Thiomaleimide Functionalization for Selective Biological Fluorescence Detection of Peroxynitrite as Tested in HeLa and RAW 264.7 Cells

The role of fluorescent molecules in diagnosis, treatment as well as in biomedical research has great current medicinal significance and is the focus of concentrated effort across the scientific research spectrum. Related research continues to reveal new practical sensing systems that bear enhanced features for interfacing of substituted molecules with biological systems. As part of an effort to better understand chalcogenide systems, a new dithiomaleimide BODIPY (BDP‐NGM) probe has been designed, synthesized and characterized. The fluorescence of BDP‐NGM was quenched by the incorporation of [3,4‐bis(phenylthio)] on the maleimide‐4‐phenyl moiety which is, in turn, placed at the meso‐position of the BODIPY system. The probe shows a turn‐on fluorescence response upon reaction with ONOO−; mass spectral evidence reveals peaks in agreement with products involving oxidation of the sulfur groups to sulfone groups. An about 18.0‐fold emission intensity enhancement was found. By comparison, the emission signal from another ROS/RNS, superoxide, gave a modest turn on signal (≈5.0‐fold). The reaction is complete within 10 min, judging from the monitoring of the turn‐on fluorescence process; the detection limit was found to be 0.4 μm.

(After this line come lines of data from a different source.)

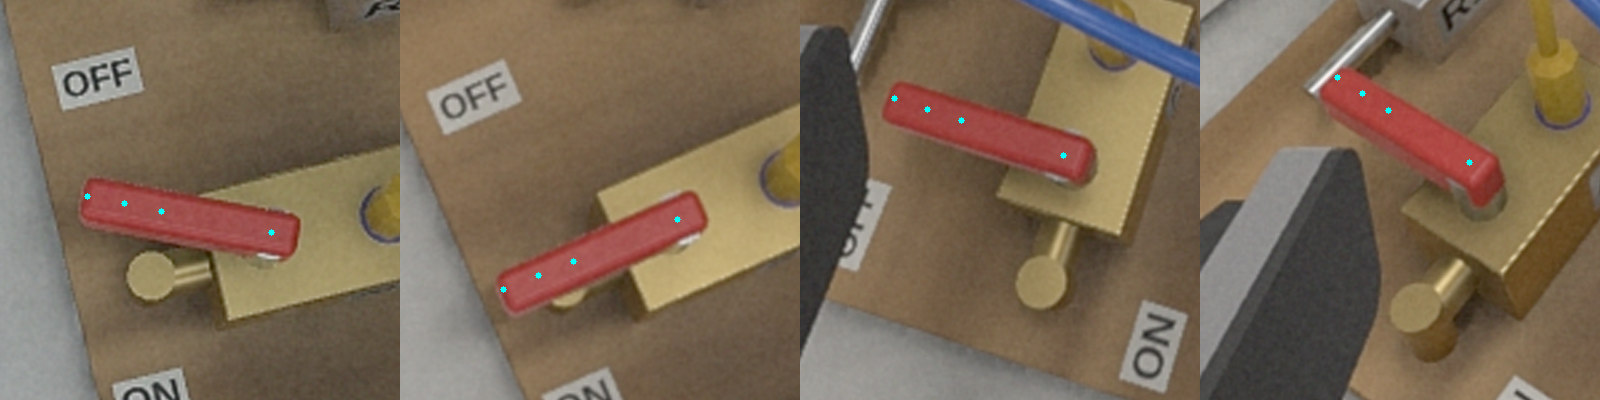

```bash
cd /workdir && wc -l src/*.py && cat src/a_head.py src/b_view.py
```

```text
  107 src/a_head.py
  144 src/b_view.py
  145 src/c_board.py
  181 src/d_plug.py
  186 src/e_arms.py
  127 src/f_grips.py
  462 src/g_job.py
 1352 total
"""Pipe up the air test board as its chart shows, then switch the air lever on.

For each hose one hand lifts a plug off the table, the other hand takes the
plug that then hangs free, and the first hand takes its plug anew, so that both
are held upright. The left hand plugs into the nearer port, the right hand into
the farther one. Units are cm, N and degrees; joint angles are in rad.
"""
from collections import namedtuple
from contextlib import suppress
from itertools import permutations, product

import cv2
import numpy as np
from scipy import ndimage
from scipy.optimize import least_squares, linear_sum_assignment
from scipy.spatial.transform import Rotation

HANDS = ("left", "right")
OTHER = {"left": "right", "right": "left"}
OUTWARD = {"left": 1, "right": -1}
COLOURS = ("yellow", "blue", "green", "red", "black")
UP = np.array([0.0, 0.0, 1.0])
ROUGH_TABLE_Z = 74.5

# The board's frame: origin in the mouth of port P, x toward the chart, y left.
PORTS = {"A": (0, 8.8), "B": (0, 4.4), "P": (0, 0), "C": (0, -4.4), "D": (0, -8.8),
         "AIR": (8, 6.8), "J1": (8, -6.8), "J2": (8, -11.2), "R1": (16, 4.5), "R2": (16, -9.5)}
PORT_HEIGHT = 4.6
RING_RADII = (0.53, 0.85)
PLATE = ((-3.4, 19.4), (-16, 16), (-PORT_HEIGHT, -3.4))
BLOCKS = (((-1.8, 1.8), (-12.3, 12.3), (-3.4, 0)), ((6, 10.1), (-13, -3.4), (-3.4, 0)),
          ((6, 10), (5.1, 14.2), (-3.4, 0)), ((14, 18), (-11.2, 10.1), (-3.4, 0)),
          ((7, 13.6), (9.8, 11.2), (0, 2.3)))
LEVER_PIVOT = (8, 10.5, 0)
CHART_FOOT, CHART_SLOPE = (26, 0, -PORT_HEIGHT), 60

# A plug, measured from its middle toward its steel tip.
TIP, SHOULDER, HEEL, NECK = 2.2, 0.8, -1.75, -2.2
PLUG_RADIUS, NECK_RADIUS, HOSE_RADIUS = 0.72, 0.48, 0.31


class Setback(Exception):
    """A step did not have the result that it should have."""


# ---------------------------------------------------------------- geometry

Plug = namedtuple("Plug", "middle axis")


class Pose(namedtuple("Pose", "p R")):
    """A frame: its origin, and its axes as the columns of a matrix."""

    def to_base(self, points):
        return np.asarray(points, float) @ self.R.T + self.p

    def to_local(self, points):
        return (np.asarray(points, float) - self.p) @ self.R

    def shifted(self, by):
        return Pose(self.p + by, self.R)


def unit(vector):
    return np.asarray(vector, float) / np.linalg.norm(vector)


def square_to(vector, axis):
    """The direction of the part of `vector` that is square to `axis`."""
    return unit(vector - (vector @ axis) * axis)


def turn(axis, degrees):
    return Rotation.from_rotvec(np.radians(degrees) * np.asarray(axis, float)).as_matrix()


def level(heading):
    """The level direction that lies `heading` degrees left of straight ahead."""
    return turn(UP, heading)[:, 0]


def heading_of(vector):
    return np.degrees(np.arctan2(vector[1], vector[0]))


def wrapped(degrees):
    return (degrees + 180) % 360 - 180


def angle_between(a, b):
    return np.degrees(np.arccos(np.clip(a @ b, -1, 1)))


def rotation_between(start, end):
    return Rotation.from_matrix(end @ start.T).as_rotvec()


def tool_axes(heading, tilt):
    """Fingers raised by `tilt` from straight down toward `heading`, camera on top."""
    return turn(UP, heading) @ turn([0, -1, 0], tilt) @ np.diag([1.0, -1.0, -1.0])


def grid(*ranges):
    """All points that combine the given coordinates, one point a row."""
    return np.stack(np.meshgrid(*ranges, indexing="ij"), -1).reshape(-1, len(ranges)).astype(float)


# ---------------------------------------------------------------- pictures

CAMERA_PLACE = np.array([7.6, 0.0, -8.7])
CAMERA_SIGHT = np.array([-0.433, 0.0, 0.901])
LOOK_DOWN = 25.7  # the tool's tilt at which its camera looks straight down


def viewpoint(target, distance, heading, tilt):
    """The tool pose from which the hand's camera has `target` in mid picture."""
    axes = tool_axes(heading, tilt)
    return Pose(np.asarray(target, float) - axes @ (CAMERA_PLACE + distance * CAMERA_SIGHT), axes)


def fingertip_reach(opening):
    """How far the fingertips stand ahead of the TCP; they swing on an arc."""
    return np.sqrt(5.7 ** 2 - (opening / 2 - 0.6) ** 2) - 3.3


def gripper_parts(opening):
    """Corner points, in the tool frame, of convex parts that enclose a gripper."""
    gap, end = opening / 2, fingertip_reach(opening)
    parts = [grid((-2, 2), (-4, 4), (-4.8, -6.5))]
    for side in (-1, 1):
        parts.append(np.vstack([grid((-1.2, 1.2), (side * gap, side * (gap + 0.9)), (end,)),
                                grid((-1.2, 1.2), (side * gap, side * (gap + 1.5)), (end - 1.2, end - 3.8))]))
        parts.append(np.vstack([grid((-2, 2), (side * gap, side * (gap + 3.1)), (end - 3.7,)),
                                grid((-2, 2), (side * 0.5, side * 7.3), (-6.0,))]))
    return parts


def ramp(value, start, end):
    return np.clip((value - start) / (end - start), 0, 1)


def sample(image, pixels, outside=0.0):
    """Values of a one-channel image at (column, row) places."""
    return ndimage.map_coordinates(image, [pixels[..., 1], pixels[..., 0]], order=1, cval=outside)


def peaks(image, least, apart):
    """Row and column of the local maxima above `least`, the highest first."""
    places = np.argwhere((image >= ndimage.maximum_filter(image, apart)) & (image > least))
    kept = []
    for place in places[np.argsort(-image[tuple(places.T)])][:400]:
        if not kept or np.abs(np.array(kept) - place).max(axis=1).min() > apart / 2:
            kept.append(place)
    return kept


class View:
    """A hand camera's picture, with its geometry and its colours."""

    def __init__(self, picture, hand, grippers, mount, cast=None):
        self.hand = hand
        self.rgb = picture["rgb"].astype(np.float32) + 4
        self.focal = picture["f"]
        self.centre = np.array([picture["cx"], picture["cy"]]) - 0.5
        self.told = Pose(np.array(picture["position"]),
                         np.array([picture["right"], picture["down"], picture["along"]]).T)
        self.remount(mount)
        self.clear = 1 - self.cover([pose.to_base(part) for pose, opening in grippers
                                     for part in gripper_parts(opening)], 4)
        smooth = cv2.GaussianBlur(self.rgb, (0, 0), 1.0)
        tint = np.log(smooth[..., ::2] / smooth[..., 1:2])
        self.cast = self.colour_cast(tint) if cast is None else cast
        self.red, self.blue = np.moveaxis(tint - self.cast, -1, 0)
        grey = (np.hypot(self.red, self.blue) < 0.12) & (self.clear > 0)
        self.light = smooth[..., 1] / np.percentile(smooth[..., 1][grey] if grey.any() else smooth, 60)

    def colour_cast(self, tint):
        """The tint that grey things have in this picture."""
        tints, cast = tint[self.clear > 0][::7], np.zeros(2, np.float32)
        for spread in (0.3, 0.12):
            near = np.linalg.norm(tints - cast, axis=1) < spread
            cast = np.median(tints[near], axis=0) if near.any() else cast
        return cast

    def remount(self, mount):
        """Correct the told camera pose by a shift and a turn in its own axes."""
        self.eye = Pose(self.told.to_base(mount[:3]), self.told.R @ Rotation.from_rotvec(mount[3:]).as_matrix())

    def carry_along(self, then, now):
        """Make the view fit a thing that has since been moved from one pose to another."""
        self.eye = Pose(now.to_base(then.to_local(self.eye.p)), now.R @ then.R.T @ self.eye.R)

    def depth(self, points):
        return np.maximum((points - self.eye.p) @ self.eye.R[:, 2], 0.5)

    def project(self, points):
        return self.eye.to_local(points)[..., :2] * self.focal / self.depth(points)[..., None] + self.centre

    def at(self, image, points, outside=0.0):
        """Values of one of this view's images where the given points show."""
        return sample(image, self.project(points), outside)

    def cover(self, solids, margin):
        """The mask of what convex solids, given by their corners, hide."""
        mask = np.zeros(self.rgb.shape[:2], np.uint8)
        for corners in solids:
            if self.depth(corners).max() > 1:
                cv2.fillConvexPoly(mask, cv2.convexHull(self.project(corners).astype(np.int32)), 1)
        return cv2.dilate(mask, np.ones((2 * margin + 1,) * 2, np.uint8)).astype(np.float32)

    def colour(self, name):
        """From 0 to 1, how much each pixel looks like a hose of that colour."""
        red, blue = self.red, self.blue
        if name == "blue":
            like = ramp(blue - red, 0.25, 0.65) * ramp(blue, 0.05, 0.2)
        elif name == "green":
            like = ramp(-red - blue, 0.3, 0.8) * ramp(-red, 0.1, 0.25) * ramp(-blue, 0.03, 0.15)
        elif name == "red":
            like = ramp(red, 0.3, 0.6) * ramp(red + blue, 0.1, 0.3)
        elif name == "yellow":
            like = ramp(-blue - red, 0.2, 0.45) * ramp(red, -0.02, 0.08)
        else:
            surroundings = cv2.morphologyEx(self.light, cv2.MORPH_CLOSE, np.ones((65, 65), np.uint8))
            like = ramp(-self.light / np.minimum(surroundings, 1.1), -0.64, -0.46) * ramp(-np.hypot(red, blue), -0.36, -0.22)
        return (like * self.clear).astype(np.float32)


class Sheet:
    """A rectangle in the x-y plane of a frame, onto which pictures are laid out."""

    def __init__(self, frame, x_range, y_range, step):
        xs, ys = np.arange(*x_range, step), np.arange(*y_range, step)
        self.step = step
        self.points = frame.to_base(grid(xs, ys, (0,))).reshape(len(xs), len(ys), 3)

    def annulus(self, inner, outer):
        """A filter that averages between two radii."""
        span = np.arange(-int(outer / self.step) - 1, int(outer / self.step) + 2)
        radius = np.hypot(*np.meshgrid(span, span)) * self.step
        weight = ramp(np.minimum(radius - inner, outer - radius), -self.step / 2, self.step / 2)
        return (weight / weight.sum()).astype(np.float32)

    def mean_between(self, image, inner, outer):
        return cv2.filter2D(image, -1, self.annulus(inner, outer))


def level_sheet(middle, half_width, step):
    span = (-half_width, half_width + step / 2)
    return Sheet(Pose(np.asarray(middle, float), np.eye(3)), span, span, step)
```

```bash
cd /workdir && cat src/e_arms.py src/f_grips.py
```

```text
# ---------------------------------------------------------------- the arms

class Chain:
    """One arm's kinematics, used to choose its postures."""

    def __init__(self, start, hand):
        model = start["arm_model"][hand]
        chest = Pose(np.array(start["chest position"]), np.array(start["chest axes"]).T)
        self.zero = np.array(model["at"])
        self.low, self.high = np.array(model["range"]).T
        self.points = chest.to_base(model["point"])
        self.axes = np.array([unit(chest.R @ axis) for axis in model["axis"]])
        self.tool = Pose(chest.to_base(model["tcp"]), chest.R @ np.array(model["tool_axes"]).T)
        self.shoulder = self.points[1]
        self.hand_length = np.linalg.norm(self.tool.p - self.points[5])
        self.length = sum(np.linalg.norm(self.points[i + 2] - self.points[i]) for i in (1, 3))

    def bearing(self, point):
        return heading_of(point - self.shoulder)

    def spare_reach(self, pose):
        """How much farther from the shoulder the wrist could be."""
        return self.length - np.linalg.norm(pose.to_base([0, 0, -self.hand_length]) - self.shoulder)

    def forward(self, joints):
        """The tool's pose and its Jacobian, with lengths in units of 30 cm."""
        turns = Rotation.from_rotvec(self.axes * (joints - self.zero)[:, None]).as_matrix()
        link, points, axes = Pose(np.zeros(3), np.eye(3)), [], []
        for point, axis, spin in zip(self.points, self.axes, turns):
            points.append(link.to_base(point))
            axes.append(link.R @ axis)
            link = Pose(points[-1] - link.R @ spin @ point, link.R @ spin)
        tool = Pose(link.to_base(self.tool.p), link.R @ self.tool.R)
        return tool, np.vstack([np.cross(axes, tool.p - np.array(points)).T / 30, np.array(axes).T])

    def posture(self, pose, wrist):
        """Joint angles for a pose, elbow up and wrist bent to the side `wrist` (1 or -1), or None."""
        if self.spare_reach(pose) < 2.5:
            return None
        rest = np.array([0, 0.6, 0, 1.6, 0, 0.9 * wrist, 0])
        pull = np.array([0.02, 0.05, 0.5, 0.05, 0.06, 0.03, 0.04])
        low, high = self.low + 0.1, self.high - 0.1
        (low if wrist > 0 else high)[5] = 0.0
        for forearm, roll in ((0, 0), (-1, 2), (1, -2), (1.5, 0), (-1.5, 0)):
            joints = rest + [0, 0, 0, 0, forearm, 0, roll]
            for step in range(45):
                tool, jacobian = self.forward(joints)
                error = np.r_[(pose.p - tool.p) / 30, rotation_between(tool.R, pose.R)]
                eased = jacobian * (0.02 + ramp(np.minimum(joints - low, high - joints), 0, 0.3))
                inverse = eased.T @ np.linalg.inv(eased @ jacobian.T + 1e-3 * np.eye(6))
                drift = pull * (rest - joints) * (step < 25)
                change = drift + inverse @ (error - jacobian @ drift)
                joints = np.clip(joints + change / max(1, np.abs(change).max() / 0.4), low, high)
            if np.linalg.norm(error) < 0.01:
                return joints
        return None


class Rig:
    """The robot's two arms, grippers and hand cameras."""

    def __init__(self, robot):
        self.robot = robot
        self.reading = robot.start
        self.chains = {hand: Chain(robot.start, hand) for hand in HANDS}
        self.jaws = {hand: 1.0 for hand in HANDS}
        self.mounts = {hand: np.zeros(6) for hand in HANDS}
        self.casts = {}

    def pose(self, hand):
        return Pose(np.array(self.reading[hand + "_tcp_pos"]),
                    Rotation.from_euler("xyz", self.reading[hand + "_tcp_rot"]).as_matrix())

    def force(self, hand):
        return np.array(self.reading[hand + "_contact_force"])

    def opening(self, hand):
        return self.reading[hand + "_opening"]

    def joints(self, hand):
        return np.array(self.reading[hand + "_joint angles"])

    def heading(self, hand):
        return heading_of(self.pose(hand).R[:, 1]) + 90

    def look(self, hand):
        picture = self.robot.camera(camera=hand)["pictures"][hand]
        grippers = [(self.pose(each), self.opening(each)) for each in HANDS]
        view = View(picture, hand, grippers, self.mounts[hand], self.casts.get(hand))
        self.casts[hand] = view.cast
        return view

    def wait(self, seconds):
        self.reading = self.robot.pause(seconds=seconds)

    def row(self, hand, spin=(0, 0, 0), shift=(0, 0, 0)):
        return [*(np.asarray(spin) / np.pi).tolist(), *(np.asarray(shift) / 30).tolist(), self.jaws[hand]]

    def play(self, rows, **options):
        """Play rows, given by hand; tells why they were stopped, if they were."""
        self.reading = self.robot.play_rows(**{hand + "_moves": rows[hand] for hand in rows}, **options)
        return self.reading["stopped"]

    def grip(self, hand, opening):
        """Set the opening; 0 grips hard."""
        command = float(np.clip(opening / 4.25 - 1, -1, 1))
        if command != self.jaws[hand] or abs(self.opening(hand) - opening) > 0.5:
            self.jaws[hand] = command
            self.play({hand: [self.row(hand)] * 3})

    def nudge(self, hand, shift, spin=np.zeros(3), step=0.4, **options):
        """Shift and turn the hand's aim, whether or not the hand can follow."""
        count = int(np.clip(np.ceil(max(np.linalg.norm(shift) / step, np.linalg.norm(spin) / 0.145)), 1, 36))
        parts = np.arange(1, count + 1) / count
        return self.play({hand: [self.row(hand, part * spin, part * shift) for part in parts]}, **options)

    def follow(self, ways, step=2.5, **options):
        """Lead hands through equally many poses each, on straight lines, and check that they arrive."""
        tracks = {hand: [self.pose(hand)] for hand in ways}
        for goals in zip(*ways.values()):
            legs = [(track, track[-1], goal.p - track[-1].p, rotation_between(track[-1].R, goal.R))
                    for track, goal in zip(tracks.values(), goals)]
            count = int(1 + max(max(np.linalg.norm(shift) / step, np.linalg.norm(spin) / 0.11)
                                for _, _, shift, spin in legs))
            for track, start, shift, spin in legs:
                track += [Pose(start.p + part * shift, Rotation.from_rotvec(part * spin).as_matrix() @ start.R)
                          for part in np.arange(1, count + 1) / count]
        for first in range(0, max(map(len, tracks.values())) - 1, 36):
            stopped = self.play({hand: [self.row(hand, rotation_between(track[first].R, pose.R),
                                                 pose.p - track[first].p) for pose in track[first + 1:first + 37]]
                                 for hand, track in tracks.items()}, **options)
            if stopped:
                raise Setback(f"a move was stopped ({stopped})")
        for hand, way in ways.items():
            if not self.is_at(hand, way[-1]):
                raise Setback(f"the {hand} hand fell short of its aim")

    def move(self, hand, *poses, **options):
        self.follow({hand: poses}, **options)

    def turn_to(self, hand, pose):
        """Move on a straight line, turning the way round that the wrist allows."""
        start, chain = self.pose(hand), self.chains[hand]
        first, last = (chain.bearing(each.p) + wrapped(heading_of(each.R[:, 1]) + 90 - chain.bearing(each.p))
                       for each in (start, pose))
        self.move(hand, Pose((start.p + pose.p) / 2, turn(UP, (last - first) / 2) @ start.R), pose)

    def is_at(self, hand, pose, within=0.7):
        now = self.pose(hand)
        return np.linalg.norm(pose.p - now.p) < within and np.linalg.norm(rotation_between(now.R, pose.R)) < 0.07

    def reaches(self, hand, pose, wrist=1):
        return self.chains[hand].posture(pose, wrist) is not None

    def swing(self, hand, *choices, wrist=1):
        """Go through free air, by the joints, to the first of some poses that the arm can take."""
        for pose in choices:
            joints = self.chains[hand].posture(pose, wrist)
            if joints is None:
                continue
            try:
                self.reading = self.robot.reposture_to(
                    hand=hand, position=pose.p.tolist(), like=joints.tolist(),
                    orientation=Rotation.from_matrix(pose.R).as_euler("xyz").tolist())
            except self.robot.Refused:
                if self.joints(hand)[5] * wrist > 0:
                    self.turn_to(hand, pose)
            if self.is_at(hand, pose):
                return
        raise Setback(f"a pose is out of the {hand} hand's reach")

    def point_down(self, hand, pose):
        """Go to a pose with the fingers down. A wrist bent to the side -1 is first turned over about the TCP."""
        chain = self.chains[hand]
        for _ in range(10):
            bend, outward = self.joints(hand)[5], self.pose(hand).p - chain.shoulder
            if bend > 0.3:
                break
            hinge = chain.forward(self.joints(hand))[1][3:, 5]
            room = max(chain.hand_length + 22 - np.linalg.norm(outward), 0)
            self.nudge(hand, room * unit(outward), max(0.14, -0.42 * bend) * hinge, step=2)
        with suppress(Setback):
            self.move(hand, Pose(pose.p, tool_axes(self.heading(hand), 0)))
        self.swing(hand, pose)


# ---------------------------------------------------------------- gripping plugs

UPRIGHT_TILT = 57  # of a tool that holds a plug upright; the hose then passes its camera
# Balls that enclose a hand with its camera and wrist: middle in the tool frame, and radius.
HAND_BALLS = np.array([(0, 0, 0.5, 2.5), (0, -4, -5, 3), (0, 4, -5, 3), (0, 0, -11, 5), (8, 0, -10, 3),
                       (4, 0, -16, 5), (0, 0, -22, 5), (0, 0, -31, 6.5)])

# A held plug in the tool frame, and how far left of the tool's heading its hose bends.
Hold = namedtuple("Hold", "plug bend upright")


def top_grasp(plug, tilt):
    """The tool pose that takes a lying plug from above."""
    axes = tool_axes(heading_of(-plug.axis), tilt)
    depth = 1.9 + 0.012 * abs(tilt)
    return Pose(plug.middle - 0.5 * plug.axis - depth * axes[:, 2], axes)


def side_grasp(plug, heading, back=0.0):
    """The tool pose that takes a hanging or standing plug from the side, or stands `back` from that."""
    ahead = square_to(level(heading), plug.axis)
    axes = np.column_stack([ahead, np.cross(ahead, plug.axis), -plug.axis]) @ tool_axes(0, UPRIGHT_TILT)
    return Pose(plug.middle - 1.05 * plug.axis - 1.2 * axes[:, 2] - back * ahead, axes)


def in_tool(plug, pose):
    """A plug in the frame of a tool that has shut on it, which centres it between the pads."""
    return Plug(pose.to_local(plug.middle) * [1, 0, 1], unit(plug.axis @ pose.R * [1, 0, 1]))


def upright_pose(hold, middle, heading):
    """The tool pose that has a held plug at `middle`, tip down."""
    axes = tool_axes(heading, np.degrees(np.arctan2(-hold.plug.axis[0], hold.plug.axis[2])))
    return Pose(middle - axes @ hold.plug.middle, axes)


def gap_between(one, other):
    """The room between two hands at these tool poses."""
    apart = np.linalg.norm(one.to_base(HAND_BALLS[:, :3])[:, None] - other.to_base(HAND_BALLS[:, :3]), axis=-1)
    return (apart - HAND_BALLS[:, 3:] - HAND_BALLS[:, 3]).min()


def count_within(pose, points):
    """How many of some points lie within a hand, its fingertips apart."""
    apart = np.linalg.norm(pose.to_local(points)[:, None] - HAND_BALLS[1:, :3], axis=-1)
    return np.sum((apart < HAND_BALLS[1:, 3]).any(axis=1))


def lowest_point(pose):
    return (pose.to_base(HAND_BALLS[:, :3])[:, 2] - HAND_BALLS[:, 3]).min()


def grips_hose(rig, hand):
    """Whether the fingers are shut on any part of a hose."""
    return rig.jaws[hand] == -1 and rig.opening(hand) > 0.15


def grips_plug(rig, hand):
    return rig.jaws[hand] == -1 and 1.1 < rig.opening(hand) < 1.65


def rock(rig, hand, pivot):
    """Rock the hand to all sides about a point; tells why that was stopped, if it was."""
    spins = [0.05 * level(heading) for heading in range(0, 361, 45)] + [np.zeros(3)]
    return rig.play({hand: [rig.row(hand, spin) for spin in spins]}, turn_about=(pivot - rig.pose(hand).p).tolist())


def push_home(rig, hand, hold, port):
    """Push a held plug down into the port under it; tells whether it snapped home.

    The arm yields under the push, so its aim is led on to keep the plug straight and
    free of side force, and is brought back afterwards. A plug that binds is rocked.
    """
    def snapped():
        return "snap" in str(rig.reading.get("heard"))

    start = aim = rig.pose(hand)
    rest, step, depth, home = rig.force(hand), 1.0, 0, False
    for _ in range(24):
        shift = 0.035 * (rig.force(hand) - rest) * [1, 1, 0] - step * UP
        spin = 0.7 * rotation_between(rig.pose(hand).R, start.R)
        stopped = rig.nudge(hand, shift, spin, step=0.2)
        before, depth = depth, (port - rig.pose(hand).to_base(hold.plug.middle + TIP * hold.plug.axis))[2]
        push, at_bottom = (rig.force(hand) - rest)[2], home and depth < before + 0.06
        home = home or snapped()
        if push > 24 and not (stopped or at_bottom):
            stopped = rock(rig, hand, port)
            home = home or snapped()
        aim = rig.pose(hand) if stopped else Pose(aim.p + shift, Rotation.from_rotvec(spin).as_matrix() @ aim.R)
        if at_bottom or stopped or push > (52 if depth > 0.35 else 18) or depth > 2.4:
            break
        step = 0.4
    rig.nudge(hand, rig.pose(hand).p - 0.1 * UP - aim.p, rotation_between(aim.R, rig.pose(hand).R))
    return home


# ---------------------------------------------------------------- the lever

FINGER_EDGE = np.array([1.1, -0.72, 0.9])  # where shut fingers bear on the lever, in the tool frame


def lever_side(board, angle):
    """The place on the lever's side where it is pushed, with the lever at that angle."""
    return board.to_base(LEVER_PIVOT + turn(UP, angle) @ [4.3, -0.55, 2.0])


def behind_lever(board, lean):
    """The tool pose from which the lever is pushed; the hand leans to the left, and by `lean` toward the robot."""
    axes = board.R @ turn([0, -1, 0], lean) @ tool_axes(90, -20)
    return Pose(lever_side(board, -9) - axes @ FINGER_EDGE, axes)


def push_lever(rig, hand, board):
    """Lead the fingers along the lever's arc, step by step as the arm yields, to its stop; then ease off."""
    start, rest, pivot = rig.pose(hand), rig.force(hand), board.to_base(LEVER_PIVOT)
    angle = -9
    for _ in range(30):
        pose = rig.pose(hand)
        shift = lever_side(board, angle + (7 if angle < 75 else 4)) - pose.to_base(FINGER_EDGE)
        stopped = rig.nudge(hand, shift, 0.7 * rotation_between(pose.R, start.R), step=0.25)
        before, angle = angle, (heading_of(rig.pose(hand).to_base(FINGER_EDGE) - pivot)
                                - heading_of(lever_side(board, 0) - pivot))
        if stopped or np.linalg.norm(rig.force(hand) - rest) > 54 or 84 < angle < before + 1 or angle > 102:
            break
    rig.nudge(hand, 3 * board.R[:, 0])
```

BDP‐NGM can be used for the detection of ONOO− under both acidic and basic conditions. Live cell imaging showed that the current probe can be used for the selective detection of ONOO− in living systems. What a response! A dithiomaleimide BODIPY (BDP‐NGM) turn‐on fluorescence probe for the selective detection of peroxynitrite over other competing reactive oxygen and nitrogen species (ROS/RNS) is reported. The BDP‐NGM probe showed a selective and sensitive turn‐on response with endogenous peroxynitrite in live HeLa and RAW264.7 cells, as confirmed by confocal microscopy imaging.